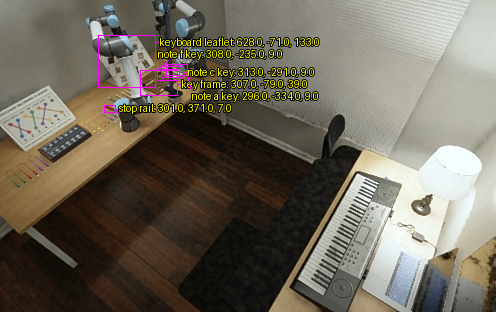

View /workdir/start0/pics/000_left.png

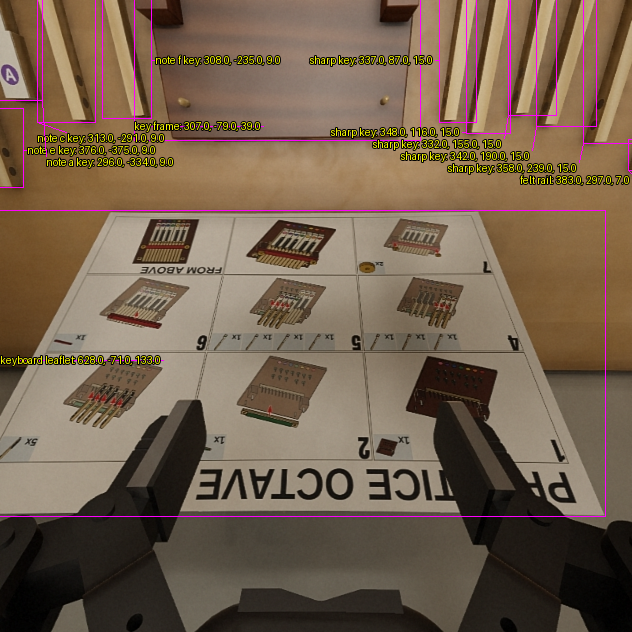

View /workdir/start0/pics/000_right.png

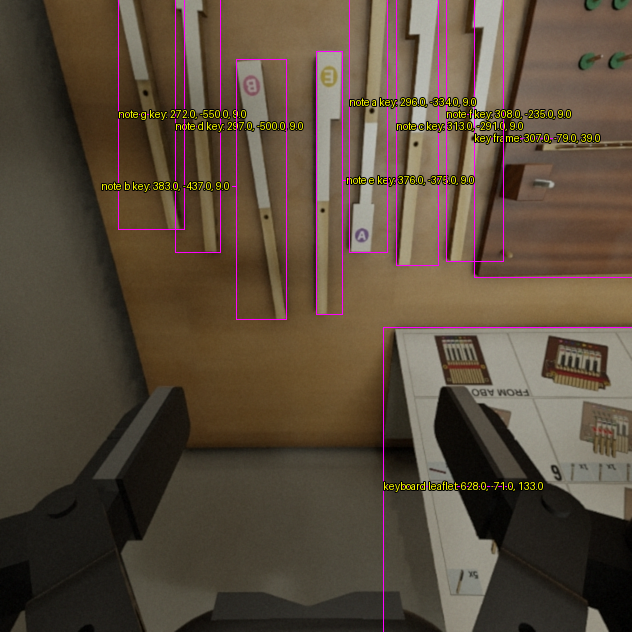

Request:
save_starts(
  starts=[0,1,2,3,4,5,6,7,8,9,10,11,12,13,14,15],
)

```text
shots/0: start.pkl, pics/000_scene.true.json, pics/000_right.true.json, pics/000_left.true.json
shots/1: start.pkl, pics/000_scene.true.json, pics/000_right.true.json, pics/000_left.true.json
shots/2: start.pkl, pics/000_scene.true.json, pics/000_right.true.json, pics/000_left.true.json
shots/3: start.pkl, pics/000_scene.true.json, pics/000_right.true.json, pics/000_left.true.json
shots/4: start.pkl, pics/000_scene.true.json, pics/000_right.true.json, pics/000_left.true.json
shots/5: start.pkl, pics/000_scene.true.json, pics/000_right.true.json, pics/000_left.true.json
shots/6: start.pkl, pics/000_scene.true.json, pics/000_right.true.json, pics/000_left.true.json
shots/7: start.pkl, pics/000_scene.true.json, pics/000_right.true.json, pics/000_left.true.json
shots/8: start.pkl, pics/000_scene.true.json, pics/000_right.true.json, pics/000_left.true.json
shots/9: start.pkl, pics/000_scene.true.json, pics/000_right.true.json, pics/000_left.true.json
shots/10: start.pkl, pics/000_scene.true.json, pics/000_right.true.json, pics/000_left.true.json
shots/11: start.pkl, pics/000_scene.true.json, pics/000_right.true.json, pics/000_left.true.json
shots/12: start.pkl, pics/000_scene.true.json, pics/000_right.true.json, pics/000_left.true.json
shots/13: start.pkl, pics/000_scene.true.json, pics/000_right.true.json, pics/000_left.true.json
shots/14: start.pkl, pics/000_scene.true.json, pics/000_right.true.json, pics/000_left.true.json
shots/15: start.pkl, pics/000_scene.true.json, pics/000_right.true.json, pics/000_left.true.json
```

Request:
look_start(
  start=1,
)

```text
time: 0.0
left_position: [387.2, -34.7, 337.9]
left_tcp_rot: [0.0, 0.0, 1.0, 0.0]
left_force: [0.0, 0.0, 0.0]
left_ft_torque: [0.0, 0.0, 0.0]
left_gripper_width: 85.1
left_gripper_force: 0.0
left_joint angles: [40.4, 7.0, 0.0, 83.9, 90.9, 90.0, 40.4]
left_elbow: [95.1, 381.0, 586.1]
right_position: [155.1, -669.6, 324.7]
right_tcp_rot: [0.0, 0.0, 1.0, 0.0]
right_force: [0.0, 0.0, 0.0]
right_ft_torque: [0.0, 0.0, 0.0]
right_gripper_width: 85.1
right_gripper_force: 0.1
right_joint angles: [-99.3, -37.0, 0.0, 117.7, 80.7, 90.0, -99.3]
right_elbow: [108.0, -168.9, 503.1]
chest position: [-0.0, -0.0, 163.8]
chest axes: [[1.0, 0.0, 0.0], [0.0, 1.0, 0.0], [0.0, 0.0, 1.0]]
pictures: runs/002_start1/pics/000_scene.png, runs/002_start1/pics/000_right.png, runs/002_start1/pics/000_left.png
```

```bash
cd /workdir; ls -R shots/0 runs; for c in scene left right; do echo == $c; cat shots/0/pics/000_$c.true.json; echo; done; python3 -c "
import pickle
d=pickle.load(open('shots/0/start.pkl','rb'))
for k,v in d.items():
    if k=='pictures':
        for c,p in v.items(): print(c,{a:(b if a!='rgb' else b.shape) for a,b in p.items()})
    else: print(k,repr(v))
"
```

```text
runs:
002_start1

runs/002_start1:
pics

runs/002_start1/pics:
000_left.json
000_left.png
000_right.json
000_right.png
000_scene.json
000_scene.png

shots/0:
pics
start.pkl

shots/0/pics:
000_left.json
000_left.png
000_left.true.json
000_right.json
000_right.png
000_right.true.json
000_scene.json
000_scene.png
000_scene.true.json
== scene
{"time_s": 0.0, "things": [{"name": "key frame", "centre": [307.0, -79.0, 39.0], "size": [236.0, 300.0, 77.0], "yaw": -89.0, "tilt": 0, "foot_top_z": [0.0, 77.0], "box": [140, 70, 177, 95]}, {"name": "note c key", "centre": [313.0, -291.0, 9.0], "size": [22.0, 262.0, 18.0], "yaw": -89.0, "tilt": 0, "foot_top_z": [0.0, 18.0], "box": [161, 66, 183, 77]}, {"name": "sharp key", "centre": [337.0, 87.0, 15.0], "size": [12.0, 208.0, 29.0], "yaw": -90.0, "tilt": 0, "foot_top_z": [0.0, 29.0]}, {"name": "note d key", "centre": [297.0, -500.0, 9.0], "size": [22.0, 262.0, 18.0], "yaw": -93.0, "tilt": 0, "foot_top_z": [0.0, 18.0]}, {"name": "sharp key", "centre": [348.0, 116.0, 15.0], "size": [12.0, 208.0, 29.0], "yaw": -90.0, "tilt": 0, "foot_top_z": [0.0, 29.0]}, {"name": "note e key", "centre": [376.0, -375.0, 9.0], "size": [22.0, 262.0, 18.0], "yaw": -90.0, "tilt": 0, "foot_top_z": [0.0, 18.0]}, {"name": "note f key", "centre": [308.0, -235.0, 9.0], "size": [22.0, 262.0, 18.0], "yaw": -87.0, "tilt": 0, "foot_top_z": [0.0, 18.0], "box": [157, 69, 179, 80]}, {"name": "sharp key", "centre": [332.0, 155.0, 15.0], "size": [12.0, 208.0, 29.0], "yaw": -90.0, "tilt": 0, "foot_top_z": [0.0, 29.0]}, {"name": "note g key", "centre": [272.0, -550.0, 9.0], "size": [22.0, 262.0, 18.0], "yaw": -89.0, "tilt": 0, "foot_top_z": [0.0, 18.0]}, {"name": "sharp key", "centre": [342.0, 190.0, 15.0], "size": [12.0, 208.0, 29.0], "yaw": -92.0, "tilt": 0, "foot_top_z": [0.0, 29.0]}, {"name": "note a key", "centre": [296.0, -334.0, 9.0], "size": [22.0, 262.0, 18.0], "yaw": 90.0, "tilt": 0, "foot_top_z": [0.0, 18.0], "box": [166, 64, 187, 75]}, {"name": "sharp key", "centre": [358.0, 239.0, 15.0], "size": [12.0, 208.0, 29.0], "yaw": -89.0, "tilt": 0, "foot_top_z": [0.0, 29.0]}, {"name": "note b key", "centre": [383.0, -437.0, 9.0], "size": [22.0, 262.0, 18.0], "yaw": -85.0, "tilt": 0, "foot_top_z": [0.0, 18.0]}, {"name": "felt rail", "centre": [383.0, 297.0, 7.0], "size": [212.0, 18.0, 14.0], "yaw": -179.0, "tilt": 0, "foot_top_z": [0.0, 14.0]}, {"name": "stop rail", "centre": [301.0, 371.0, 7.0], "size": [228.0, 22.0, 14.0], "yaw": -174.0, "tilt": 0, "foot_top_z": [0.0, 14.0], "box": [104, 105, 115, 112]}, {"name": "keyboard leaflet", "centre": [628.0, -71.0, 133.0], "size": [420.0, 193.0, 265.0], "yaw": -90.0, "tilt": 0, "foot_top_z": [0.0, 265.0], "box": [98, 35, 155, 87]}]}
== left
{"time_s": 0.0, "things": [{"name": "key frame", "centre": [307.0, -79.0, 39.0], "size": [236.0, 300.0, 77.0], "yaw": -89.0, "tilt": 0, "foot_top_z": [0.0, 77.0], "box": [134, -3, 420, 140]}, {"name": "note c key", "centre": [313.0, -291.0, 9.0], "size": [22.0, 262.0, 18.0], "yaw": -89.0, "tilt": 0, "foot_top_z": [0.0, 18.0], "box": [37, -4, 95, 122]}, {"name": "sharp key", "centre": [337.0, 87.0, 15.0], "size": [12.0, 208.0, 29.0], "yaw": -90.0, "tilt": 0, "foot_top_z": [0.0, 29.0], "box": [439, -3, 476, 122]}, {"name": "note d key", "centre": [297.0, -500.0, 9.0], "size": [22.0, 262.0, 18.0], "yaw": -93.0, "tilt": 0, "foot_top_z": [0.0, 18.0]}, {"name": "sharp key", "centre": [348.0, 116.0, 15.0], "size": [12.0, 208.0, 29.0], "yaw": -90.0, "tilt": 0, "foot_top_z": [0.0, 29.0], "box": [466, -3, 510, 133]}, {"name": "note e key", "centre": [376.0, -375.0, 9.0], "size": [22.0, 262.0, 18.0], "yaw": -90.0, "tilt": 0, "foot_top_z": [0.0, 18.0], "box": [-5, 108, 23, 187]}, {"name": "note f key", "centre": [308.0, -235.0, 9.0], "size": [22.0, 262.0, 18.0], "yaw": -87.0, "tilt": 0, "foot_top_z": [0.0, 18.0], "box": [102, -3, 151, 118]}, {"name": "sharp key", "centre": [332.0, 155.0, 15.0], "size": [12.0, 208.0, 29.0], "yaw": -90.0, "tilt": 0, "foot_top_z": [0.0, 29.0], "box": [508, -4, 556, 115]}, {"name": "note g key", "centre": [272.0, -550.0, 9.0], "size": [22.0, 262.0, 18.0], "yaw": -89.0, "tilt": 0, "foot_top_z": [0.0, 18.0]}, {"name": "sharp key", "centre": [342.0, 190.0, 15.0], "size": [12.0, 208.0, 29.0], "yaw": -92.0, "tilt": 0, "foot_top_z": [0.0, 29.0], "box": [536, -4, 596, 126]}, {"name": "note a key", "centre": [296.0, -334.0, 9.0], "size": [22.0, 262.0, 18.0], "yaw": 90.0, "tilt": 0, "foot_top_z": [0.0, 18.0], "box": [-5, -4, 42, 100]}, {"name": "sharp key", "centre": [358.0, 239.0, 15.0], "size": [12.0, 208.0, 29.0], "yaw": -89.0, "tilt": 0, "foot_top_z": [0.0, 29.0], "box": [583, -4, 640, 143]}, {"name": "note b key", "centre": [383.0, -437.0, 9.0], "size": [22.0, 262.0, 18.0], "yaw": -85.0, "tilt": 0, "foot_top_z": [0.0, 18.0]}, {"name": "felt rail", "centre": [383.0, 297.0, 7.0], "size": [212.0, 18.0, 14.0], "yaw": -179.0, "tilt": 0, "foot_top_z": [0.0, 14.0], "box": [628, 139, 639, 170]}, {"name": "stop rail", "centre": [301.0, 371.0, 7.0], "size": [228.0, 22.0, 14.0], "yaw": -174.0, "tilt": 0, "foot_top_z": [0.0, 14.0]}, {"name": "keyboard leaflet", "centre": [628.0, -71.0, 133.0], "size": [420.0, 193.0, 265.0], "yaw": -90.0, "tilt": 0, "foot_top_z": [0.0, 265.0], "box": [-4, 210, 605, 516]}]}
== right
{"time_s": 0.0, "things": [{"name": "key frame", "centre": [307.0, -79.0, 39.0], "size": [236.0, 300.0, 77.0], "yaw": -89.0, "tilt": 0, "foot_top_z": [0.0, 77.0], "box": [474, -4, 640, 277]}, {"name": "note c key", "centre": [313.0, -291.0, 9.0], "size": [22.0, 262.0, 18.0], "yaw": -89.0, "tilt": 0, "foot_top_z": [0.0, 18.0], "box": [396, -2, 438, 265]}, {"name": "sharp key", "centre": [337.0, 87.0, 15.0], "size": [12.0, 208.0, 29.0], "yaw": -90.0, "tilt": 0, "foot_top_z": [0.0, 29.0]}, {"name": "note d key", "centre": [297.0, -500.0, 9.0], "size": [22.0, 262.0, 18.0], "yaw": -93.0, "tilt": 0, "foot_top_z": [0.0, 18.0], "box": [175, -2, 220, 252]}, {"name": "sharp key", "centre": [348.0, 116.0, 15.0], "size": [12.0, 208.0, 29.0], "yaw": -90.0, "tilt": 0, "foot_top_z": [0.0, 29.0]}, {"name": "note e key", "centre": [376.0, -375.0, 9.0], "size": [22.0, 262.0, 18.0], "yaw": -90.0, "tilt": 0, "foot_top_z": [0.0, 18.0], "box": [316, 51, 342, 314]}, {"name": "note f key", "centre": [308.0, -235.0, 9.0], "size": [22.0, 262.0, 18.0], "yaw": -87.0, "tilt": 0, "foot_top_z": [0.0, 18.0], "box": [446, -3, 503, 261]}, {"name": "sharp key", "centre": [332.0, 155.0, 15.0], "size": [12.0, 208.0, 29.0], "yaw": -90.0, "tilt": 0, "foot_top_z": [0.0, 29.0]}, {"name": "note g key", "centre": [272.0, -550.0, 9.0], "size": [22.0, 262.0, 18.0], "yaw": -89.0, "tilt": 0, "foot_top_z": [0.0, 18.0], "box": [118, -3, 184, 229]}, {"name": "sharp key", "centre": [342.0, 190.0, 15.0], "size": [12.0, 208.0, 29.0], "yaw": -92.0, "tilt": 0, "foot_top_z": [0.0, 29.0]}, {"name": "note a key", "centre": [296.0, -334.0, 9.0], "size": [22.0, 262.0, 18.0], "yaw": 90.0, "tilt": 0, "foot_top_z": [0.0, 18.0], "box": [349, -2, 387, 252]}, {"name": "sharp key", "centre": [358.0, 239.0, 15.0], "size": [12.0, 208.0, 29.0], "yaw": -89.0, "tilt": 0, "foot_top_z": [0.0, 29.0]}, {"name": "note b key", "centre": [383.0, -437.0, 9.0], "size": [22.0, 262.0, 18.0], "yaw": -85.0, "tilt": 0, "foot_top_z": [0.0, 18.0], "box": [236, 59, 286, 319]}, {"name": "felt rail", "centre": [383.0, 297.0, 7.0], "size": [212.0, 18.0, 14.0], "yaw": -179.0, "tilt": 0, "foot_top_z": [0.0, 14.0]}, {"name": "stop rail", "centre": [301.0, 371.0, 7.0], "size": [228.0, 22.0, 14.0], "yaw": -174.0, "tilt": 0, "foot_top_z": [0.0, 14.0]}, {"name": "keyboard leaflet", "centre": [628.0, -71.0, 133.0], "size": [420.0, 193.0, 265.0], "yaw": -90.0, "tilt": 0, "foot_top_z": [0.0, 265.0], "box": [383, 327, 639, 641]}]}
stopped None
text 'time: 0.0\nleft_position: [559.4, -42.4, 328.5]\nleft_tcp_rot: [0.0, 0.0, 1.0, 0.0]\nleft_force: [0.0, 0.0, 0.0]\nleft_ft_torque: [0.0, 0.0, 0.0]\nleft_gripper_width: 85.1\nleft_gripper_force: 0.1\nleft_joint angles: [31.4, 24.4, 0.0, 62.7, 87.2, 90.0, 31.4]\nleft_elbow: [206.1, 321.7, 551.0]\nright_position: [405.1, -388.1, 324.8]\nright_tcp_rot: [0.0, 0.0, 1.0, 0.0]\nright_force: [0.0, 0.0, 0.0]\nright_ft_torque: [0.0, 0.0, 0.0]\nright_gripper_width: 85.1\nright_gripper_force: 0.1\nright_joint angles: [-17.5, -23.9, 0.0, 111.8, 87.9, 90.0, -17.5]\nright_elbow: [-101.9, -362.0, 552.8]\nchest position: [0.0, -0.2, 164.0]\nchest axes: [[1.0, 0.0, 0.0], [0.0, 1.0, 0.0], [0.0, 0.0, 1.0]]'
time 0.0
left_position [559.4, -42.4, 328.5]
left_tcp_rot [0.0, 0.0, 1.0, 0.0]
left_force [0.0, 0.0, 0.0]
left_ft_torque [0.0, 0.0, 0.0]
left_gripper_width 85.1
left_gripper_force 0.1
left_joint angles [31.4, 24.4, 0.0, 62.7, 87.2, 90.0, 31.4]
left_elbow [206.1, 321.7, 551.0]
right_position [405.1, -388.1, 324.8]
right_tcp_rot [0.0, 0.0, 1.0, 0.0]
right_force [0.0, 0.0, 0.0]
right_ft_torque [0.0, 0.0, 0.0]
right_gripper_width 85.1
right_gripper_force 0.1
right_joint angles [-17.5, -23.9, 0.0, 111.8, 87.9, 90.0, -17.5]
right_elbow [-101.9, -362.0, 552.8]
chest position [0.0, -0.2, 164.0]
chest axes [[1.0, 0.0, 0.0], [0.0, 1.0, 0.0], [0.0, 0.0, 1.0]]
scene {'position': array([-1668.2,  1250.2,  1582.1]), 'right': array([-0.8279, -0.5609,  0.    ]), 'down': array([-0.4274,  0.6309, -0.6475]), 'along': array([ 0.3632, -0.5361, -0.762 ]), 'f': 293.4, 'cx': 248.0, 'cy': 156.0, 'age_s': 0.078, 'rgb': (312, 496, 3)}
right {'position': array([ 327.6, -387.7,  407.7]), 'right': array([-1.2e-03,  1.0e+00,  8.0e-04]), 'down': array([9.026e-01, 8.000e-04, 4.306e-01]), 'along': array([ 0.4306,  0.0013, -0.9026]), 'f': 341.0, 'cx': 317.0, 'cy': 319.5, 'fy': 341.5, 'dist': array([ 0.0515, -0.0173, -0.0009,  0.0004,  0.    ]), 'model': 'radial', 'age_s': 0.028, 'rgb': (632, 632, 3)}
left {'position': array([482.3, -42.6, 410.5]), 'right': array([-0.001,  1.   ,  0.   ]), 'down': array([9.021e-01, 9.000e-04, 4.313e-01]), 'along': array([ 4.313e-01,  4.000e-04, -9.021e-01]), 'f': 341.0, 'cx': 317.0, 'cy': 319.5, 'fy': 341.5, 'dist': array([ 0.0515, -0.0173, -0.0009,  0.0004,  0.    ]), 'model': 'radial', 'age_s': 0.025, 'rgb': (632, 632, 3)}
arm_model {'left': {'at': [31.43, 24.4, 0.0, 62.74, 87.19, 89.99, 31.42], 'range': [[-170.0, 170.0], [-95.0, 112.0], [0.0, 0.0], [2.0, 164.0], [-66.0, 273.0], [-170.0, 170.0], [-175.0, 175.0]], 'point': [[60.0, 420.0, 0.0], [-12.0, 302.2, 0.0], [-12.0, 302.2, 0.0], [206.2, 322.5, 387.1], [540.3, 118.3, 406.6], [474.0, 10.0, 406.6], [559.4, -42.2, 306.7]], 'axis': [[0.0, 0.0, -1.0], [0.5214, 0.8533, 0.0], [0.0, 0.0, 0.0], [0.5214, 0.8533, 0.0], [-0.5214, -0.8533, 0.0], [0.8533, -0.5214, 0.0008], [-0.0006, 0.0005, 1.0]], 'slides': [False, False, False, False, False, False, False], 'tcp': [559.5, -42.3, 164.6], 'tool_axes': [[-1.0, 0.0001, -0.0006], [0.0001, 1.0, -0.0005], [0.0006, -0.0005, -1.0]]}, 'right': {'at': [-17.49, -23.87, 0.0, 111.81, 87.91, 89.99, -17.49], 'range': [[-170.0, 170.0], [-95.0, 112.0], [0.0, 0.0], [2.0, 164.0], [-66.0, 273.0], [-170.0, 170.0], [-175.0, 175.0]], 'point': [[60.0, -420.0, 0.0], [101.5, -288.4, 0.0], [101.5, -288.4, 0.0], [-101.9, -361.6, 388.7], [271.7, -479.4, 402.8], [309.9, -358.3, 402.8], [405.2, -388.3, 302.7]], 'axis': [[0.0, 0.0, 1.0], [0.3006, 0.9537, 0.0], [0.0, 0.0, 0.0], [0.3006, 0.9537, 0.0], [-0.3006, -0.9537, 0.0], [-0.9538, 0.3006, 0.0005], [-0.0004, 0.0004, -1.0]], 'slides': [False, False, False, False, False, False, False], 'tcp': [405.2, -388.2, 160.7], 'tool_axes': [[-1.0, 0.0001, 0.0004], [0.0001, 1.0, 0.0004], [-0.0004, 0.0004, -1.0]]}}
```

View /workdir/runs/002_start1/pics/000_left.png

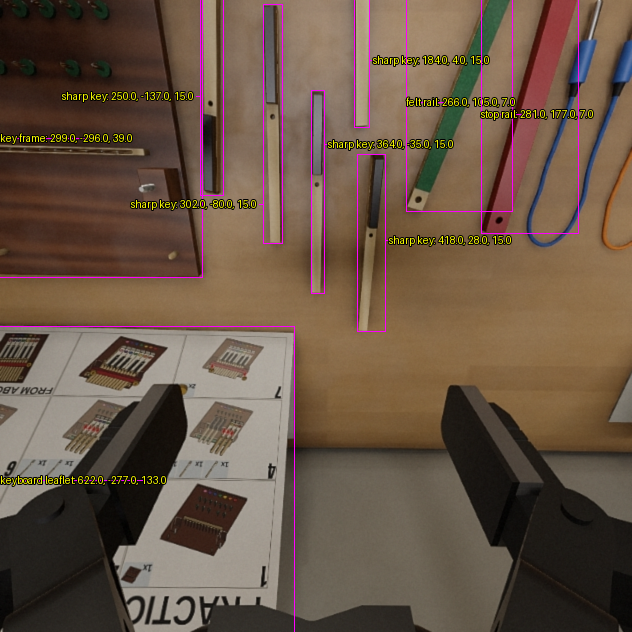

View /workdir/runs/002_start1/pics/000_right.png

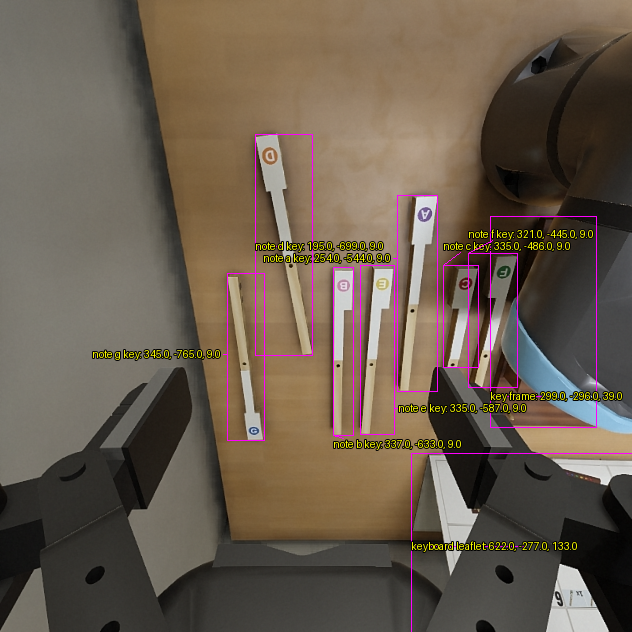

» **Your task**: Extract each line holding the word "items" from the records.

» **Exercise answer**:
for k,v in d.items():
        for c,p in v.items(): print(c,{a:(b if a!='rgb' else b.shape) for a,b in p.items()})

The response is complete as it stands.